On 09/12/2016 13:37, Martin Brown wrote: ll the time or to go for the 80% - 40% option. Thanks.

Charging memory is supposed to have disappeared years ago - modern chemistry much better

Reply to
rick

Samsung is essentially a country. Just because one bit makes a bad product doesn't mean all of it does. It's not like the phone and washing machine departments are going to have anything in common, beyond senior management and contributing to the same balance sheet. Would you not sail in a Samsung ship because they have a problem with exploding phones?

Anyway, if you want it to last buy an original manufacturer battery. There's way too many junk batteries being churned out of China. The quality of a battery is measured in the number of cycles it can do, which you won't find out until several years down the track. A cheap battery (or a cheap battery with an expensive price tag) might do 100-200 cycles before capacity drops, when the OEM battery does 1000. This means you have to view all aftermarket batteries with suspicion because you just can't tell.

The last non-OEM battery I bought, they got rather fed up of me after the third claim on the year's warranty...

Theo

Reply to
Theo

What about leaving the charger connected to the laptop when it's not being used, effectively charging a full battery. Does that damage the battery over time?

Each laptop I've owned (successively: Win XP, Vista, 7) I've tried to be really careful to do all the right things and none of the wrong things:

- only connect to the mains to charge the battery and sometimes while using the laptop

- normally run the laptop down to about half charge and then top up again, repeating that cycle if I'm using the laptop for a prolonged period

- run the laptop down to zero charge every few days

But each one has eventually, after a couple of years, suffered from gradually reduced battery capacity that has eventually led to the laptop only being usable on mains (ie it switches off immediately the mains plug is removed). For one of the laptops, I bought a cheap Chinese clone battery which seemed to last about as long as the one that was originally fitted, rather than a much shorter time as I was expecting.

Manufacturers were, respectively, Acer, HP and Samsung - though where they source their batteries from is anyone's guess.

Reply to
NY

I had a Samsung bluray DVD which failed so I chucked it away and got a much superior Sony, but that did not stop me buying a £300 Samsung 1TB SSD storage drive.

Reply to
Simon Mason

Such as the (11 year old) Acer Aspire 3660 I've had on permanent 'charge' for the whole of its life to date which seems to still have around 70% or so of its original battery capacity.

I figure the battery has lasted this long because of the more 'sympathetic' charge maintenance routine which avoids the "Float Charging" concept, electing instead to charge up to the 4.2v per cell level and then leave the battery to slowly decline in voltage over the several weeks of mains powered use before giving it a 10 or 15 minute topping up charge.

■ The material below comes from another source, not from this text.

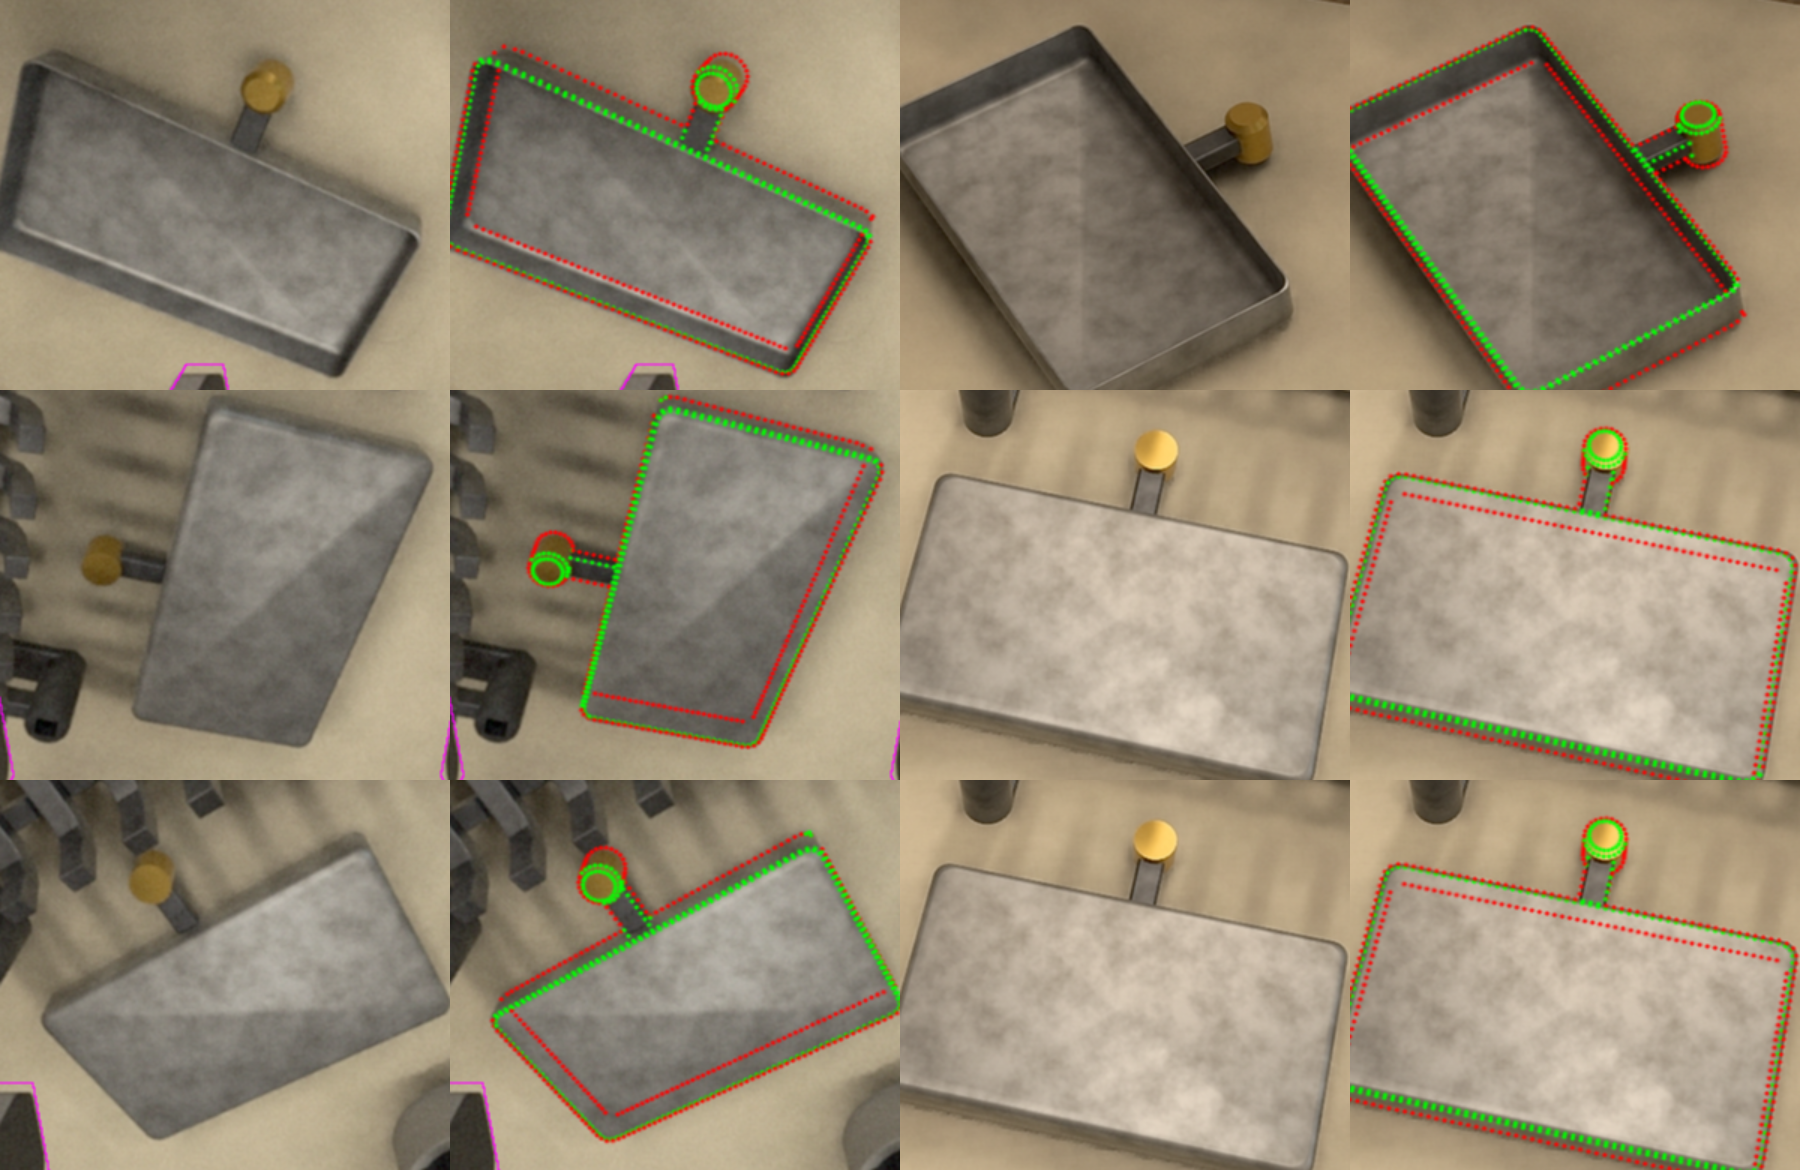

As you can imagine, the chances of 'catching it in the act' of 'charging' on such a low duty cycle are almost zero but I did eventually see the green battery light change to the red 'charging' state for a ten or 15 minute period before turning green again after a few years of ownership. Subsequent to which event, I then paid the battery charge light a little more attention which allowed me to witness a few more of these 'topping up' charge events over the next 5 or 6 years.

Sadly, this laptop has rather outlived its usefulness so it simply sits perched on top of the filing cabinet where it has spent 99.99% of its 11 year life, plugged into the charger to maintain the battery whilst I ponder its future (if any). :-(

Reply to
Johnny B Good

The one on mine was knackered after not much more than a year. It's a

5536. Of course if you used the battery every day - perhaps what a laptop is meant for - having it fully charged whenever possible might be important. Only when I Googled did I find that the battery didn't like being left in with the laptop PS left on 24/7. So I now remove the replacment battery when not needed.

It's odd they changed the concept of battery charging.

My 5536 was also the one where the soldering to one of the processors failed. Luckily, found a firm who fixed it for an affordable sum. And it seems OK now - although I've now got a better one.